Today I lucked out as I was able to try and fall for these savoury macarons. I have never heard of, or would think to do savoury macarons in cumin and carrot or tomato and basil. Both had the perfect crisp bite meets luscious cream centre that is a tell-a-tale mark of a great macaron. Your eyes can’t believe what you are tasting: you get the quality of a fine macaron with the flavours of a fresh salad and/or seasoned pasta.

The carrot and cumin tasted like soup seasoned in Indian spices. I would have liked this served warm to mimic that hot soup feel, it would have also added another layer to the dish; and/or change the texture and/or experience of it. The tomato and basil ate like a salad with dressing or red sauce pasta. I would have liked a garlic bread macaron to go with it.

I really liked the “Truffle honey chicken drumlets”, this one taste would have me going back to order a plate full of these crunchy bar snacks. Often I am complaining that I don’t get truffle when it’s mentioned in the name of a dish, but here there was no missing it. It was fragrant, but also well balanced by the sweetness of the honey.

The “Shrimp with house made XO sauce” was nice. Large and juicy shrimps seasoned for a tangy meets garlicky flavour.

This was a clever way of presented a spicy tuna tartar with guacamole and freeze dried corn kernels. The waffle cone was sweet, it mimicked the sweetness of the corn. Although I wanted more of a vinegar and cream flavour from my tuna tartar, almost like a poke with a rice cup. The aforementioned cream would have also given the bite some moisture.

As a new seasonal main, my guest was very excited to see “Beer belly”. She does not eat pork, so knows not the love between a foodie and her pork belly. So to be able to try a close proximity of that sensation was something that she relished this night. House smoked sterling beef belly, braised cabbage purée, crispy coleslaw, pickled cucumbers, and house ipa mustard. This was a vey well balanced dish. Despite all the fattiness of the cut, the neighbouring veg and mix of textures helped to break the fat and grease down for a less overwhelming bite. Fresh leafy greens, tangy pickled cucumbers, and the clever idea of deep frying shredded coleslaw and using it for some crunch. All framed by the fragrant mustard that made for the perfect binder, bringing it all together.

Given the heaviness of our first course, we decided to take it lighter with the seafood in the “Gone fishing”. Grilled scallops and tiger prawns over a zucchini and carrot rice pasta, dressed in yuzukosho cream. The cream was made from fermented yuzu, giving it a more full bodied flavour and a new experience for me. The prawns and scallops were cooked perfect, the latter easily melted against the pressure of your teeth. And the noodle and vegetable mix made the ideal base. It gave the dish some heartiness, while still keeping things light, allowing the fresh seafood to shine.

As mentioned earlier, for dessert we had a sampling served on another Ferris wheel. If you had to choose between the two “Wheel of nosh” versions, I recommend the savoury appetizer one. By comparison dessert wasn’t as creative. Good, but not anything you couldn’t get from else where. Where was the whimsy that we got from all the other dishes?

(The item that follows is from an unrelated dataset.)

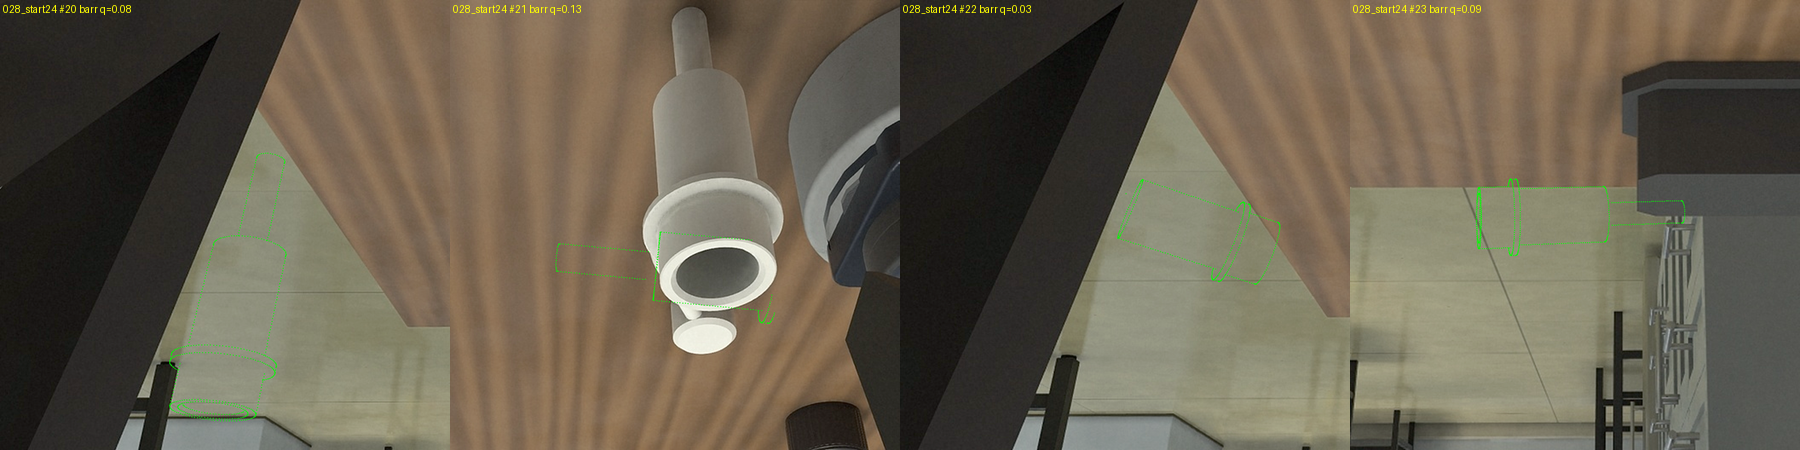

The warm green tea cheese with tart freeze dried raspberries was the best out of the four different desserts on the wheel. It was tasty with a nice crunch, a flaky buttery crust, and creamy centre. This two biter was enough that I would consider getting the full sized version of this dessert in the future.

The raspberry macaron was very standard, it was at least very fresh and I could tell the raspberry flavour was coming from the pureeing of the actual fruit. Here I would have liked this to be made into a raspberry pie macaron, or have a scoop of ice cream dolloped on top; something to elevate your normal macaron.

Similar was the marble mini cheesecakes. It was good, there was enough crust to enjoy the cream with, but how were they making this their own?

I liked the vanilla and blackcurrant cream puff. At least the addition of black beret made this the restaurant’s own. It was served chilled, whereas I would have liked to have the puff dough warmed, thus making the vanilla cream a little more runny, like a “lava” puff. The addition of the chocolate at bottom gave the overall bite a nice flavour and crisp.

Overall, these wheels were a nice way to present share platters and small bites. However after the novelty of trying it once, you need not revisit it for whimsy, but instead as a full sized dish, if the taste won you over. Given its purpose, I wanted more variety in the sampling, instead of two of each, give me 8 different bites, although it is economically harder to do so.

Now, here are some of the dishes I have had a few months back.

The “schmaltz stir-fried rice pilaf” with chicken confit, sous vide free run egg,
chicken crackling, and the salad du jour.

“Shroom 2.0”, a vegan full and gluten free side, that was filling enough to eat as a meal. A gluten-free spaghetti served with a mushroom medley, smoked tofu, silken tofu cream, and cashew parmesan.




Would I come back? – Yes.
Would I line up for it? – Yes.
Would I recommend it? – Yes.
Would I suggest this to someone visiting from out of town? – No.
I got my wish, through their ever evolving menu, they have reinvented their dishes and have come into their own. They are the most/only unique offering in the neighbourhood, and shine because of it. You will continue to see me frequenting the space: enjoying the puns in their names and the novelty of their interactive cocktails, and for their delicious ramen renditions. Don’t deny your cravings.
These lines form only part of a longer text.